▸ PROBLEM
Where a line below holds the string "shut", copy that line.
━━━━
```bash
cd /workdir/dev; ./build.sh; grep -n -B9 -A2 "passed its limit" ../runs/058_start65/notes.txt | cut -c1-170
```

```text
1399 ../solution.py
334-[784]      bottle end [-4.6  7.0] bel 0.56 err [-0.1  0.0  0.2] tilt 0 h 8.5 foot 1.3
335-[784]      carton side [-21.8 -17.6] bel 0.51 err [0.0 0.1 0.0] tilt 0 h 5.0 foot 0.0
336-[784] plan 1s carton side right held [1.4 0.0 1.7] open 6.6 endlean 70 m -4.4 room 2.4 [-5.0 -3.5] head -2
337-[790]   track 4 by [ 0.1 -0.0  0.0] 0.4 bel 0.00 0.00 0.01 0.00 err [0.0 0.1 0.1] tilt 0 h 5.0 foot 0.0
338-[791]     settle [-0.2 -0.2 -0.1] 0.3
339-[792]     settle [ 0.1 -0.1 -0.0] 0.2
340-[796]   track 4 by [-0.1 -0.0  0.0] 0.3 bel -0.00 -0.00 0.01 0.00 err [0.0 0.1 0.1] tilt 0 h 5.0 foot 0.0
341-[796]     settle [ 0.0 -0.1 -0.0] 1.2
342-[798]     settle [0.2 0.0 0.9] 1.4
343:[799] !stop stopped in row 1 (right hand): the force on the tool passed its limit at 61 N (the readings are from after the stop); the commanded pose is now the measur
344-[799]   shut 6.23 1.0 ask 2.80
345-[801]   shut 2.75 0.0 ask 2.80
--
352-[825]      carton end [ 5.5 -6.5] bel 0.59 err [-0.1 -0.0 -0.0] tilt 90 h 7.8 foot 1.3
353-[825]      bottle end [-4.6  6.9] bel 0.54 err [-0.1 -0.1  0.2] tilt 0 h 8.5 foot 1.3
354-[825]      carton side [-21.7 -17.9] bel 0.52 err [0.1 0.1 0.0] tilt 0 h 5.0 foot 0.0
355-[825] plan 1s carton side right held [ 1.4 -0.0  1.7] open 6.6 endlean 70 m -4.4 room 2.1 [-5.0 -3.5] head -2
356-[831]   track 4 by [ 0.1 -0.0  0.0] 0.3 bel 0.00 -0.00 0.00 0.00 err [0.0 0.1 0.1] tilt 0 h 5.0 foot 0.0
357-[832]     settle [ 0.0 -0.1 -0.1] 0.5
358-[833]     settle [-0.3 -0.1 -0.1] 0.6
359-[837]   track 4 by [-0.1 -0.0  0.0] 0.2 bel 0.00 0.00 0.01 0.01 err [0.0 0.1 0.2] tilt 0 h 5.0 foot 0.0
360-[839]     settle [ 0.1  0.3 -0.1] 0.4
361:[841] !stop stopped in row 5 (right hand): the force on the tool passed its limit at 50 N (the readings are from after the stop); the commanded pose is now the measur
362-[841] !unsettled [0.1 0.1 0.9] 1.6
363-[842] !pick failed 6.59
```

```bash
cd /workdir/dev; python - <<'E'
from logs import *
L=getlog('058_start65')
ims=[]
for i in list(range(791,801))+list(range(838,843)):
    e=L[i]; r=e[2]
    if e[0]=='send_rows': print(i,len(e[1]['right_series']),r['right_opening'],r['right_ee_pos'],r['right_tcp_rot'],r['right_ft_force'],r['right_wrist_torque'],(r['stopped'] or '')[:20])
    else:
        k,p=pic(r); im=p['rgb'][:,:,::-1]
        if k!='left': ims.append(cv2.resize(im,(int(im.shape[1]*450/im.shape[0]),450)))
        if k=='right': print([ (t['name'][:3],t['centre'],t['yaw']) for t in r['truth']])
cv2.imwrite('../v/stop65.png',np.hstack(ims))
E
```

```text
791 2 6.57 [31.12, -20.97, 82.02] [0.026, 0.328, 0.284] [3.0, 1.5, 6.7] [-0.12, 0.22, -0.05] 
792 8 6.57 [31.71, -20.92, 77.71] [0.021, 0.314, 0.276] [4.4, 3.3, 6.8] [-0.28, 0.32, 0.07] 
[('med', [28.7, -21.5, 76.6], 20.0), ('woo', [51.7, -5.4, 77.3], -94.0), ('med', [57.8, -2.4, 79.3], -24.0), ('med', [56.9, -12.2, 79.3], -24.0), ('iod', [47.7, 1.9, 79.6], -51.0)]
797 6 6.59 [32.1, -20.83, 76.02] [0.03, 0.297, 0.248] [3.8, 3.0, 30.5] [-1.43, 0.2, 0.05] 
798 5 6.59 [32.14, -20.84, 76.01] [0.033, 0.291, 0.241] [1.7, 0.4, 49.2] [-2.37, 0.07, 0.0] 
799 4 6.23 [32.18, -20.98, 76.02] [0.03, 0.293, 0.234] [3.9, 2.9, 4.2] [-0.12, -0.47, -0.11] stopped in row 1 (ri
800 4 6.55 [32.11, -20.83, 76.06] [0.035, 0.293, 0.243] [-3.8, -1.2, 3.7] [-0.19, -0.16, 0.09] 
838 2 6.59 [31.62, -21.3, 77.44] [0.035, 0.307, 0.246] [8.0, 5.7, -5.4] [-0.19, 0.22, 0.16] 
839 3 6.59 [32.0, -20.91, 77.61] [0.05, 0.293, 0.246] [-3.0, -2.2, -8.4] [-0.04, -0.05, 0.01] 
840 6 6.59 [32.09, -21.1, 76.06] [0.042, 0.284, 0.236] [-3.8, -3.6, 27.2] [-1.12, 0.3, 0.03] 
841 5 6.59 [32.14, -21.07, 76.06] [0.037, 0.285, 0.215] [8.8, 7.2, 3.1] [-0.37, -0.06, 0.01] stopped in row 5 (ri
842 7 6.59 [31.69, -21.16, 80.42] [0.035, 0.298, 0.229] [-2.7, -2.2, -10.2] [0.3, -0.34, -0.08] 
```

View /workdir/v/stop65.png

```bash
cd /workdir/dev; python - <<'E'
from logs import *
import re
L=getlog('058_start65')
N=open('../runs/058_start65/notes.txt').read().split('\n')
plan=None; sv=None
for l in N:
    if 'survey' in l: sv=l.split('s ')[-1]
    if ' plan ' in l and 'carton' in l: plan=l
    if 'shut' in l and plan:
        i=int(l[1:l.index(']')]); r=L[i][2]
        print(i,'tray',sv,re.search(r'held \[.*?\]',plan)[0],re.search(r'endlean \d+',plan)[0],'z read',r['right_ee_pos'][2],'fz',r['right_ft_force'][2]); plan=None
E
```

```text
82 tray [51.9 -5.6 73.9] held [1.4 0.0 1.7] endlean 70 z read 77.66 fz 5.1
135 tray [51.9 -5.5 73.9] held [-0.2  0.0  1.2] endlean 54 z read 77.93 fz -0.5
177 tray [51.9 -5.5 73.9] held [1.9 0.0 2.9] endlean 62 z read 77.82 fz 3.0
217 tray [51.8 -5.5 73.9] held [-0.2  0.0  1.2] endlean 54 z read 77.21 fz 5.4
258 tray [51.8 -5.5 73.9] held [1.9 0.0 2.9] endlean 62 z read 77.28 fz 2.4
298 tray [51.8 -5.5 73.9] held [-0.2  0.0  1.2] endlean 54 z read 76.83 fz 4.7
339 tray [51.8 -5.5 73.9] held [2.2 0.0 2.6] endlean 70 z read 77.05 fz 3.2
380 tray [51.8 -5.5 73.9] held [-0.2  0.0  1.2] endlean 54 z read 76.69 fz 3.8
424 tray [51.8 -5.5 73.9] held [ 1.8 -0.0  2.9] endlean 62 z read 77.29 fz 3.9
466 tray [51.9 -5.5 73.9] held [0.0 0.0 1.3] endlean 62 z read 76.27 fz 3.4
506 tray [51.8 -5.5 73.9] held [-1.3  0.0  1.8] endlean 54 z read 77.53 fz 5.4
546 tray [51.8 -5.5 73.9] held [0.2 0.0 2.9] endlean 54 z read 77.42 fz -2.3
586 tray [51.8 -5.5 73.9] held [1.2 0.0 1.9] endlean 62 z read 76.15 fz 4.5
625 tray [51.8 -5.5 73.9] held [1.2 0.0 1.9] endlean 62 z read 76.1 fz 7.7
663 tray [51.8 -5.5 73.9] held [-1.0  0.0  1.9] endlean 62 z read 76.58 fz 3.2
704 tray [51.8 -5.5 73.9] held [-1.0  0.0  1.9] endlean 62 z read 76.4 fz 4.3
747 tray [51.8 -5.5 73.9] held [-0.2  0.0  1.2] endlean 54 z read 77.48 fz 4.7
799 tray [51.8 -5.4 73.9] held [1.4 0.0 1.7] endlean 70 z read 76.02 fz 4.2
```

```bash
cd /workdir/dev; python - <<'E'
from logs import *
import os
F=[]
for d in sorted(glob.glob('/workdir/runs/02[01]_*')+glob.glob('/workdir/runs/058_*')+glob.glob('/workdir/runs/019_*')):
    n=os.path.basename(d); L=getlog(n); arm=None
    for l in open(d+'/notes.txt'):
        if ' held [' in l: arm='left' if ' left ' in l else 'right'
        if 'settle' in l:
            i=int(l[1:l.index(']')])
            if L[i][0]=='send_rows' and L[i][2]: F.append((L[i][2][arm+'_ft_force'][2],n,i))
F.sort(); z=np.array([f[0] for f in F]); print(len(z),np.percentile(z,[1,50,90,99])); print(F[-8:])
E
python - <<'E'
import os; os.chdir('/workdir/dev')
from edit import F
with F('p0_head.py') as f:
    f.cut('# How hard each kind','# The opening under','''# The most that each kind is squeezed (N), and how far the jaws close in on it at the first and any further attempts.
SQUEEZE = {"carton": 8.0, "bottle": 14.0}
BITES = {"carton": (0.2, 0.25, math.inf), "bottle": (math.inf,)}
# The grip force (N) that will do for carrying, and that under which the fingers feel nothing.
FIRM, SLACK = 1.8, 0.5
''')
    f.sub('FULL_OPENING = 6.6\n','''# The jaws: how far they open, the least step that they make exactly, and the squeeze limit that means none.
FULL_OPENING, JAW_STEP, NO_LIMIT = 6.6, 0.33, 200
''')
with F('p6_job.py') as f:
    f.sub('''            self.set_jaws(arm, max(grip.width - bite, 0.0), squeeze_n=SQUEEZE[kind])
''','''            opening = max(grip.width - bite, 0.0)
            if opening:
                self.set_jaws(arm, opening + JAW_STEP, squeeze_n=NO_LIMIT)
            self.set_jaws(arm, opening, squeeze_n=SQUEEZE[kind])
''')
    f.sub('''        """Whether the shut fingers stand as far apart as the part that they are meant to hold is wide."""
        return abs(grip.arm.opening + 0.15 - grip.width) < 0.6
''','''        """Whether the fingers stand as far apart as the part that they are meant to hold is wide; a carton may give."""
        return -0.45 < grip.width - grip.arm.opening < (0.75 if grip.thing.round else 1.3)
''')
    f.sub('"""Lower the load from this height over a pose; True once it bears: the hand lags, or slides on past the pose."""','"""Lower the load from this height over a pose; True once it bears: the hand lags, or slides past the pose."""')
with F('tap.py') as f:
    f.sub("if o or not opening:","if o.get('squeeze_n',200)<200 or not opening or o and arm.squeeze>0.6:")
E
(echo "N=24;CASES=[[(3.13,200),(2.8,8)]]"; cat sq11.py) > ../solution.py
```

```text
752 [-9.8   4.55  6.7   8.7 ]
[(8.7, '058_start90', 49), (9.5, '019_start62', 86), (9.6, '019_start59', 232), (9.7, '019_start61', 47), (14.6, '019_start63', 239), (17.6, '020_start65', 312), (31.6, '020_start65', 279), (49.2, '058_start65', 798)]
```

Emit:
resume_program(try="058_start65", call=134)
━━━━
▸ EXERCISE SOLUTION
344-[799]   shut 6.23 1.0 ask 2.80
345-[801]   shut 2.75 0.0 ask 2.80
    if 'shut' in l and plan:
    f.sub('''        """Whether the shut fingers stand as far apart as the part that they are meant to hold is wide."""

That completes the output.